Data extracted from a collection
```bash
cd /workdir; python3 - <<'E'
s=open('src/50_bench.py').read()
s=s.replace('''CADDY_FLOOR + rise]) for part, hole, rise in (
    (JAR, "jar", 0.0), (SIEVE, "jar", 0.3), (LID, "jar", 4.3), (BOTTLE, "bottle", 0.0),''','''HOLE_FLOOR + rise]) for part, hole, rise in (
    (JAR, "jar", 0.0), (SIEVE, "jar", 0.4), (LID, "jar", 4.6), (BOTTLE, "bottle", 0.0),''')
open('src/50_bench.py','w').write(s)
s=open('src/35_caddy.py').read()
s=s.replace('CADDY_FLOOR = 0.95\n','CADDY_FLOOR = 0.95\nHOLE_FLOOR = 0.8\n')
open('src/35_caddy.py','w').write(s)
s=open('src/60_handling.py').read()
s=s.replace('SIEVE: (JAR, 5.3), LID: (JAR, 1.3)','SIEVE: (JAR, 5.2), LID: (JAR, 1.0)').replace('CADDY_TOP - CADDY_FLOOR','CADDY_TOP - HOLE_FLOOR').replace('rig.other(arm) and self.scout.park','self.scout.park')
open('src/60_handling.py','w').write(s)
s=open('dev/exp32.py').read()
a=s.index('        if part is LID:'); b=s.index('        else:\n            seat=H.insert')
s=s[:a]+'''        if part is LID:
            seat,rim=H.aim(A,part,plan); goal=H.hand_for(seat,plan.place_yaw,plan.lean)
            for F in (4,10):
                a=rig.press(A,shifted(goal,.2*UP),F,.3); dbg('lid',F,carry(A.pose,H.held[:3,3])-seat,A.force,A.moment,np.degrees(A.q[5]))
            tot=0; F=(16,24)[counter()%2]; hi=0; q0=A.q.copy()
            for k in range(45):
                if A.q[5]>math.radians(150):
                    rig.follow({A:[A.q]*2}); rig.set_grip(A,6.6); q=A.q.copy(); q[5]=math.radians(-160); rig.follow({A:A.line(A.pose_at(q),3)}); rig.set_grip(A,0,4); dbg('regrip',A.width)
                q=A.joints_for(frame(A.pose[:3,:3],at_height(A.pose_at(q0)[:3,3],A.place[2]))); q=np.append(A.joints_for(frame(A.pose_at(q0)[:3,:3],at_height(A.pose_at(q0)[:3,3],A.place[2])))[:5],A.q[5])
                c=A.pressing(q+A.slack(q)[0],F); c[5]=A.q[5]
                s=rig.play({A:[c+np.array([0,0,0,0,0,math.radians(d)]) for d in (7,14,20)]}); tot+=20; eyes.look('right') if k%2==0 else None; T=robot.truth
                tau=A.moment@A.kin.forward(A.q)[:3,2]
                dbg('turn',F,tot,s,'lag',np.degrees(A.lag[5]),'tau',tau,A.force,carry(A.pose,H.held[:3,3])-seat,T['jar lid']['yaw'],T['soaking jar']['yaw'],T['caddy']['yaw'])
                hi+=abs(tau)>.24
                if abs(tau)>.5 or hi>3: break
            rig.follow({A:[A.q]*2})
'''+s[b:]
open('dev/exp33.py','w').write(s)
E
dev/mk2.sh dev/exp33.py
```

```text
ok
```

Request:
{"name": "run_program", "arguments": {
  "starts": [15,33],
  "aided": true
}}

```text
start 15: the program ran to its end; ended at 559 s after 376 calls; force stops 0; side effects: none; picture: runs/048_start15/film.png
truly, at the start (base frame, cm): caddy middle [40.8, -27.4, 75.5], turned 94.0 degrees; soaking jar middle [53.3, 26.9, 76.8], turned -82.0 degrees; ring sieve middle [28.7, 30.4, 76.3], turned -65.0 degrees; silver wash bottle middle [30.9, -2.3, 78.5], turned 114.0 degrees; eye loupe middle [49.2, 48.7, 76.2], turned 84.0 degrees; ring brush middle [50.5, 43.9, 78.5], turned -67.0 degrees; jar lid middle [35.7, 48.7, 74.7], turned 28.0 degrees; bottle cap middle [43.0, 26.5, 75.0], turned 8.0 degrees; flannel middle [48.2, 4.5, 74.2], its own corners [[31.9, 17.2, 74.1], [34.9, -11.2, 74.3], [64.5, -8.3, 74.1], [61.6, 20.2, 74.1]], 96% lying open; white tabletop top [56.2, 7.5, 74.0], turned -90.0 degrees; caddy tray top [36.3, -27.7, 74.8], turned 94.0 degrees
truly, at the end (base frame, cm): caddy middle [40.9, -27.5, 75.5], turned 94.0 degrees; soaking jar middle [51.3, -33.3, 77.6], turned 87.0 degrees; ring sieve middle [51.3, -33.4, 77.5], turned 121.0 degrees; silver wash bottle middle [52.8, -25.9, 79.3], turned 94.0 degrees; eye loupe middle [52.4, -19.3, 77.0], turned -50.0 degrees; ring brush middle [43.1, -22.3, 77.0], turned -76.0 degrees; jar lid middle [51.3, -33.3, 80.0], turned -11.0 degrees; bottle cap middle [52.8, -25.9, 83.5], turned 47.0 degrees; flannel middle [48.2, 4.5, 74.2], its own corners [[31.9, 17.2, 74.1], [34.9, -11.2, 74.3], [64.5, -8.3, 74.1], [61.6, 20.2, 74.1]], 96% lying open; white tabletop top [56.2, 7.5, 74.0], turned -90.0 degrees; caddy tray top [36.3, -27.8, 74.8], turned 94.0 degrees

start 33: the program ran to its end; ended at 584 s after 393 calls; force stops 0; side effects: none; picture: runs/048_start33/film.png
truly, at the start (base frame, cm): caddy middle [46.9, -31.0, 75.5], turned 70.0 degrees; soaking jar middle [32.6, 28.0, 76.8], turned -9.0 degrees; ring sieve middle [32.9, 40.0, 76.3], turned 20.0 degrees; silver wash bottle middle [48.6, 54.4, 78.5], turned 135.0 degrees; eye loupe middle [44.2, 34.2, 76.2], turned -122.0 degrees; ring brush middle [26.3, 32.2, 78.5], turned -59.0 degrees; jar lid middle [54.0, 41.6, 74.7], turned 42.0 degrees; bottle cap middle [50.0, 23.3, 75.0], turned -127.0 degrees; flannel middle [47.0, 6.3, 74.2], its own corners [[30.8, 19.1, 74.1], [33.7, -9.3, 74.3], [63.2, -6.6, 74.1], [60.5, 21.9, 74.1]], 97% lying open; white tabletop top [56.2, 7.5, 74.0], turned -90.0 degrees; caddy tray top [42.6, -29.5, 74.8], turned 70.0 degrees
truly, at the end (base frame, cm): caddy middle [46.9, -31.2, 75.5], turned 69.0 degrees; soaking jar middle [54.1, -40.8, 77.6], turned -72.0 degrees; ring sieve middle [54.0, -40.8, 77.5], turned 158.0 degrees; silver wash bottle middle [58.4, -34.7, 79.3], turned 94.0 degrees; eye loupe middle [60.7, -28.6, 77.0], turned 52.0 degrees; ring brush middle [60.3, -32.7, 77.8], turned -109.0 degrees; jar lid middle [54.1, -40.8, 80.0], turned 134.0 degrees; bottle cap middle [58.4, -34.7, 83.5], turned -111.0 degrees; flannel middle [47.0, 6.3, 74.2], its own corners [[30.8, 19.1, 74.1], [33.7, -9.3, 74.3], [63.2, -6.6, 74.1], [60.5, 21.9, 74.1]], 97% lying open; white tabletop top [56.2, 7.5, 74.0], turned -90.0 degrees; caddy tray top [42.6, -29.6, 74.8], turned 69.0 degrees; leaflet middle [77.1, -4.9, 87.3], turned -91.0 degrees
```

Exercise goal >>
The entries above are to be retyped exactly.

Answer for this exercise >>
```bash
cd /workdir; python3 - <<'E'
s=open('src/50_bench.py').read()
s=s.replace('''CADDY_FLOOR + rise]) for part, hole, rise in (
    (JAR, "jar", 0.0), (SIEVE, "jar", 0.3), (LID, "jar", 4.3), (BOTTLE, "bottle", 0.0),''','''HOLE_FLOOR + rise]) for part, hole, rise in (
    (JAR, "jar", 0.0), (SIEVE, "jar", 0.4), (LID, "jar", 4.6), (BOTTLE, "bottle", 0.0),''')
open('src/50_bench.py','w').write(s)
s=open('src/35_caddy.py').read()
s=s.replace('CADDY_FLOOR = 0.95\n','CADDY_FLOOR = 0.95\nHOLE_FLOOR = 0.8\n')
open('src/35_caddy.py','w').write(s)
s=open('src/60_handling.py').read()
s=s.replace('SIEVE: (JAR, 5.3), LID: (JAR, 1.3)','SIEVE: (JAR, 5.2), LID: (JAR, 1.0)').replace('CADDY_TOP - CADDY_FLOOR','CADDY_TOP - HOLE_FLOOR').replace('rig.other(arm) and self.scout.park','self.scout.park')
open('src/60_handling.py','w').write(s)
s=open('dev/exp32.py').read()
a=s.index('        if part is LID:'); b=s.index('        else:\n            seat=H.insert')
s=s[:a]+'''        if part is LID:
            seat,rim=H.aim(A,part,plan); goal=H.hand_for(seat,plan.place_yaw,plan.lean)
            for F in (4,10):
                a=rig.press(A,shifted(goal,.2*UP),F,.3); dbg('lid',F,carry(A.pose,H.held[:3,3])-seat,A.force,A.moment,np.degrees(A.q[5]))
            tot=0; F=(16,24)[counter()%2]; hi=0; q0=A.q.copy()
            for k in range(45):
                if A.q[5]>math.radians(150):
                    rig.follow({A:[A.q]*2}); rig.set_grip(A,6.6); q=A.q.copy(); q[5]=math.radians(-160); rig.follow({A:A.line(A.pose_at(q),3)}); rig.set_grip(A,0,4); dbg('regrip',A.width)
                q=A.joints_for(frame(A.pose[:3,:3],at_height(A.pose_at(q0)[:3,3],A.place[2]))); q=np.append(A.joints_for(frame(A.pose_at(q0)[:3,:3],at_height(A.pose_at(q0)[:3,3],A.place[2])))[:5],A.q[5])
                c=A.pressing(q+A.slack(q)[0],F); c[5]=A.q[5]
                s=rig.play({A:[c+np.array([0,0,0,0,0,math.radians(d)]) for d in (7,14,20)]}); tot+=20; eyes.look('right') if k%2==0 else None; T=robot.truth
                tau=A.moment@A.kin.forward(A.q)[:3,2]
                dbg('turn',F,tot,s,'lag',np.degrees(A.lag[5]),'tau',tau,A.force,carry(A.pose,H.held[:3,3])-seat,T['jar lid']['yaw'],T['soaking jar']['yaw'],T['caddy']['yaw'])
                hi+=abs(tau)>.24
                if abs(tau)>.5 or hi>3: break
            rig.follow({A:[A.q]*2})
'''+s[b:]
open('dev/exp33.py','w').write(s)
E
dev/mk2.sh dev/exp33.py
```

```text
ok
```

Request:
{"name": "run_program", "arguments": {
  "starts": [15,33],
  "aided": true
}}

```text
start 15: the program ran to its end; ended at 559 s after 376 calls; force stops 0; side effects: none; picture: runs/048_start15/film.png
truly, at the start (base frame, cm): caddy middle [40.8, -27.4, 75.5], turned 94.0 degrees; soaking jar middle [53.3, 26.9, 76.8], turned -82.0 degrees; ring sieve middle [28.7, 30.4, 76.3], turned -65.0 degrees; silver wash bottle middle [30.9, -2.3, 78.5], turned 114.0 degrees; eye loupe middle [49.2, 48.7, 76.2], turned 84.0 degrees; ring brush middle [50.5, 43.9, 78.5], turned -67.0 degrees; jar lid middle [35.7, 48.7, 74.7], turned 28.0 degrees; bottle cap middle [43.0, 26.5, 75.0], turned 8.0 degrees; flannel middle [48.2, 4.5, 74.2], its own corners [[31.9, 17.2, 74.1], [34.9, -11.2, 74.3], [64.5, -8.3, 74.1], [61.6, 20.2, 74.1]], 96% lying open; white tabletop top [56.2, 7.5, 74.0], turned -90.0 degrees; caddy tray top [36.3, -27.7, 74.8], turned 94.0 degrees
truly, at the end (base frame, cm): caddy middle [40.9, -27.5, 75.5], turned 94.0 degrees; soaking jar middle [51.3, -33.3, 77.6], turned 87.0 degrees; ring sieve middle [51.3, -33.4, 77.5], turned 121.0 degrees; silver wash bottle middle [52.8, -25.9, 79.3], turned 94.0 degrees; eye loupe middle [52.4, -19.3, 77.0], turned -50.0 degrees; ring brush middle [43.1, -22.3, 77.0], turned -76.0 degrees; jar lid middle [51.3, -33.3, 80.0], turned -11.0 degrees; bottle cap middle [52.8, -25.9, 83.5], turned 47.0 degrees; flannel middle [48.2, 4.5, 74.2], its own corners [[31.9, 17.2, 74.1], [34.9, -11.2, 74.3], [64.5, -8.3, 74.1], [61.6, 20.2, 74.1]], 96% lying open; white tabletop top [56.2, 7.5, 74.0], turned -90.0 degrees; caddy tray top [36.3, -27.8, 74.8], turned 94.0 degrees

start 33: the program ran to its end; ended at 584 s after 393 calls; force stops 0; side effects: none; picture: runs/048_start33/film.png
truly, at the start (base frame, cm): caddy middle [46.9, -31.0, 75.5], turned 70.0 degrees; soaking jar middle [32.6, 28.0, 76.8], turned -9.0 degrees; ring sieve middle [32.9, 40.0, 76.3], turned 20.0 degrees; silver wash bottle middle [48.6, 54.4, 78.5], turned 135.0 degrees; eye loupe middle [44.2, 34.2, 76.2], turned -122.0 degrees; ring brush middle [26.3, 32.2, 78.5], turned -59.0 degrees; jar lid middle [54.0, 41.6, 74.7], turned 42.0 degrees; bottle cap middle [50.0, 23.3, 75.0], turned -127.0 degrees; flannel middle [47.0, 6.3, 74.2], its own corners [[30.8, 19.1, 74.1], [33.7, -9.3, 74.3], [63.2, -6.6, 74.1], [60.5, 21.9, 74.1]], 97% lying open; white tabletop top [56.2, 7.5, 74.0], turned -90.0 degrees; caddy tray top [42.6, -29.5, 74.8], turned 70.0 degrees
truly, at the end (base frame, cm): caddy middle [46.9, -31.2, 75.5], turned 69.0 degrees; soaking jar middle [54.1, -40.8, 77.6], turned -72.0 degrees; ring sieve middle [54.0, -40.8, 77.5], turned 158.0 degrees; silver wash bottle middle [58.4, -34.7, 79.3], turned 94.0 degrees; eye loupe middle [60.7, -28.6, 77.0], turned 52.0 degrees; ring brush middle [60.3, -32.7, 77.8], turned -109.0 degrees; jar lid middle [54.1, -40.8, 80.0], turned 134.0 degrees; bottle cap middle [58.4, -34.7, 83.5], turned -111.0 degrees; flannel middle [47.0, 6.3, 74.2], its own corners [[30.8, 19.1, 74.1], [33.7, -9.3, 74.3], [63.2, -6.6, 74.1], [60.5, 21.9, 74.1]], 97% lying open; white tabletop top [56.2, 7.5, 74.0], turned -90.0 degrees; caddy tray top [42.6, -29.6, 74.8], turned 69.0 degrees; leaflet middle [77.1, -4.9, 87.3], turned -91.0 degrees
```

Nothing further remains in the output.